You must not say that Cloomber is as good as the Pavilion,† for you should never let your kind maternal feelings cloud your critical judgment. The Pavilion is far the better: 1) Because the characters of Northmour Cassilis, Clara &c all stand out very clear, which none of mine do 2) Because it is strong without preternatural help, which I think is always more to an author’s credit 3) Because it is more compact and the interest never flags for a moment. I think however that if you said Micah was better than either Kidnapped or The Black Arrow you might not be wrong.
I got that fiver out of Ward Lock & Co. No more due, they say. It seems never to have got on Smiths stalls.‡ I lecture on Meredith tonight. He is, in my opinion, a head & shoulders above any living fiction writer.
If statistics could be taken in the various free libraries of the kingdom to prove the comparative popularity of different novelists with the public, I think that it is quite certain that Mr George Meredith would come out very low indeed. If, on the other hand, a number of authors were convened to determine which of their fellow-craftsmen they considered the greatest and the most stimulating to their own minds, I am equally confident that Mr Meredith would have a vast preponderance of votes. Indeed, his only conceivable rival would be [Thomas] Hardy.
—Through the Magic Door
to Mary Doyle SOUTHSEA, NOVEMBER OR DECEMBER 1888
I went to London on Wednesday and saw Andrew Lang—lunched with him at the Savile Club, the other two at our table being Besant & Saintsbury the latter being, I believe, editor of the Saturday Review. We had a chat about Micah afterwards. Lang is very much gone upon Saxon. Warns me that I shall be accused of stealing the character from Dugald Dalgetty.* Thinks him great fun. Proposed that I sh
ould shorten the book by cutting out all about the Alchemist—the old Cavalier chap who lived on Salisbury Plain, who puts the comrades up for a night. Also proposed that I should leave out the dinner at the Puritan Mayor’s. To both of these I rather demurred, but I promised to do what I could to shorten them, and with that understanding we parted. I wrote to him when I got back reiterating my objections, & sending him the picture of himself & Rider Haggard from the Pall Mall, which he had not seen. From him I went to Norton Longman, a man of 35, very cheerful and agreeable. He said his old printer had had occasion to glance over Micah and had been very much struck by it—‘Never known him so struck’ said Longman ‘but we must not speak to you too much like this or you may be disappointed.’ Both he & Lang dwelt on the large element of chance, whether a book succeeds or no. So I got back home the same day. Meredith’s lecture went off very well. I sent Meredith a report. Am hard at work shortening Micah. They will have it out by February.

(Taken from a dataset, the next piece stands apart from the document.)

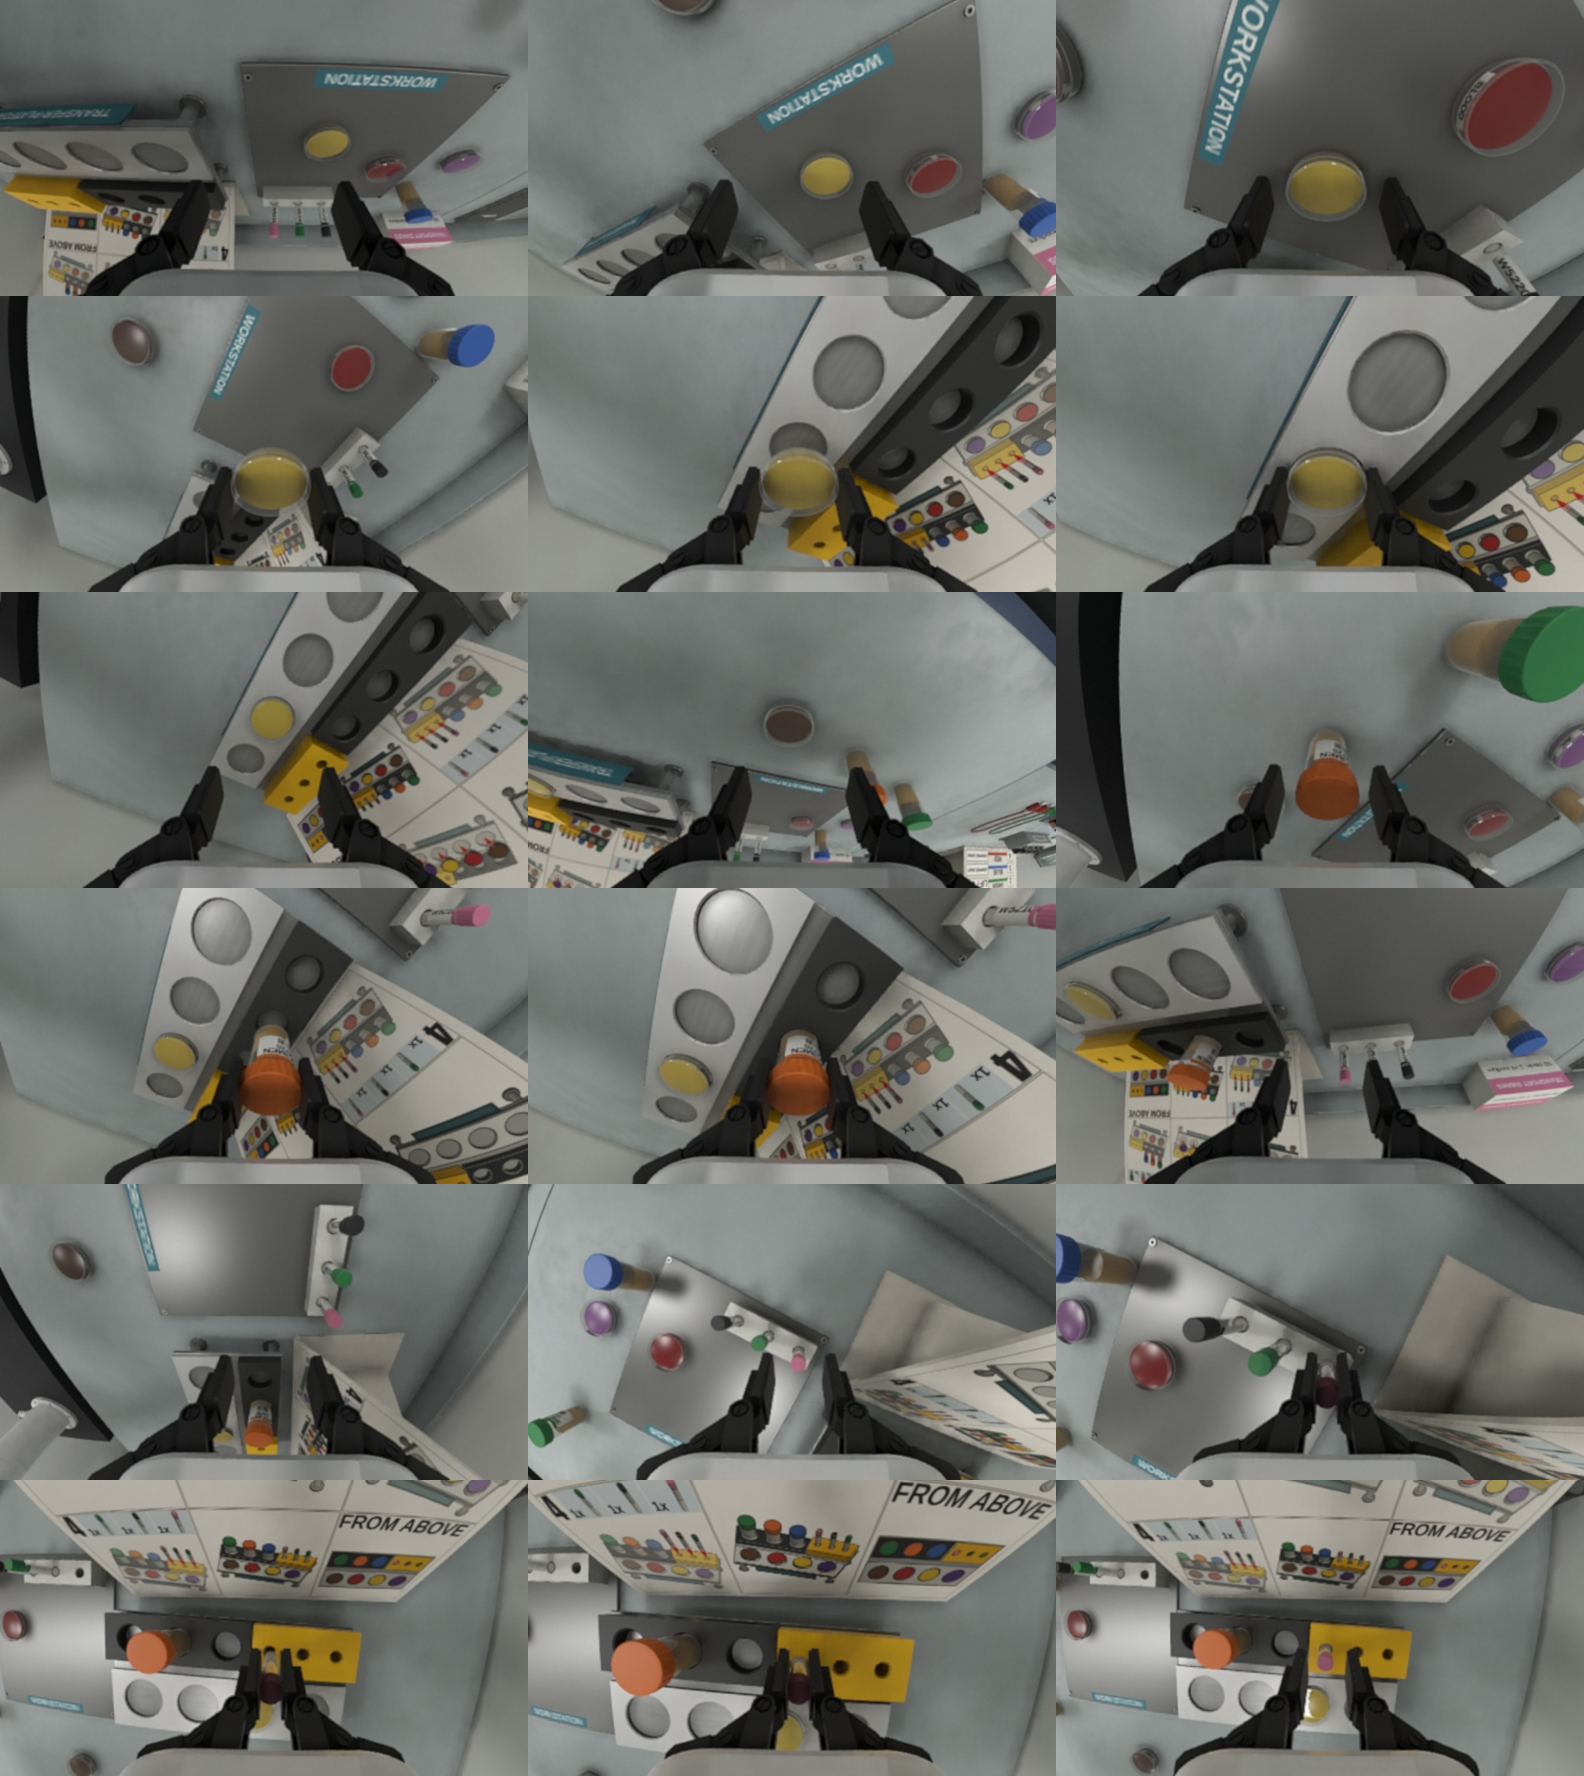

to Mary Doyle SOUTHSEA, DECEMBER 1888
Lottie went off all jolly yesterday morning. Her visit has been a great pleasure to us, and, I hope, to her as well. We have settled down into our humdrum routine & shall miss her much for a long time.
Micah’s proofs begin to come. Another will go to you today. I have cut out somewhere about 50 pages, making it, I think, stronger. I have on the other hand an appendix of ten or twelve pages. It will be quite exciting when it comes back, won’t it.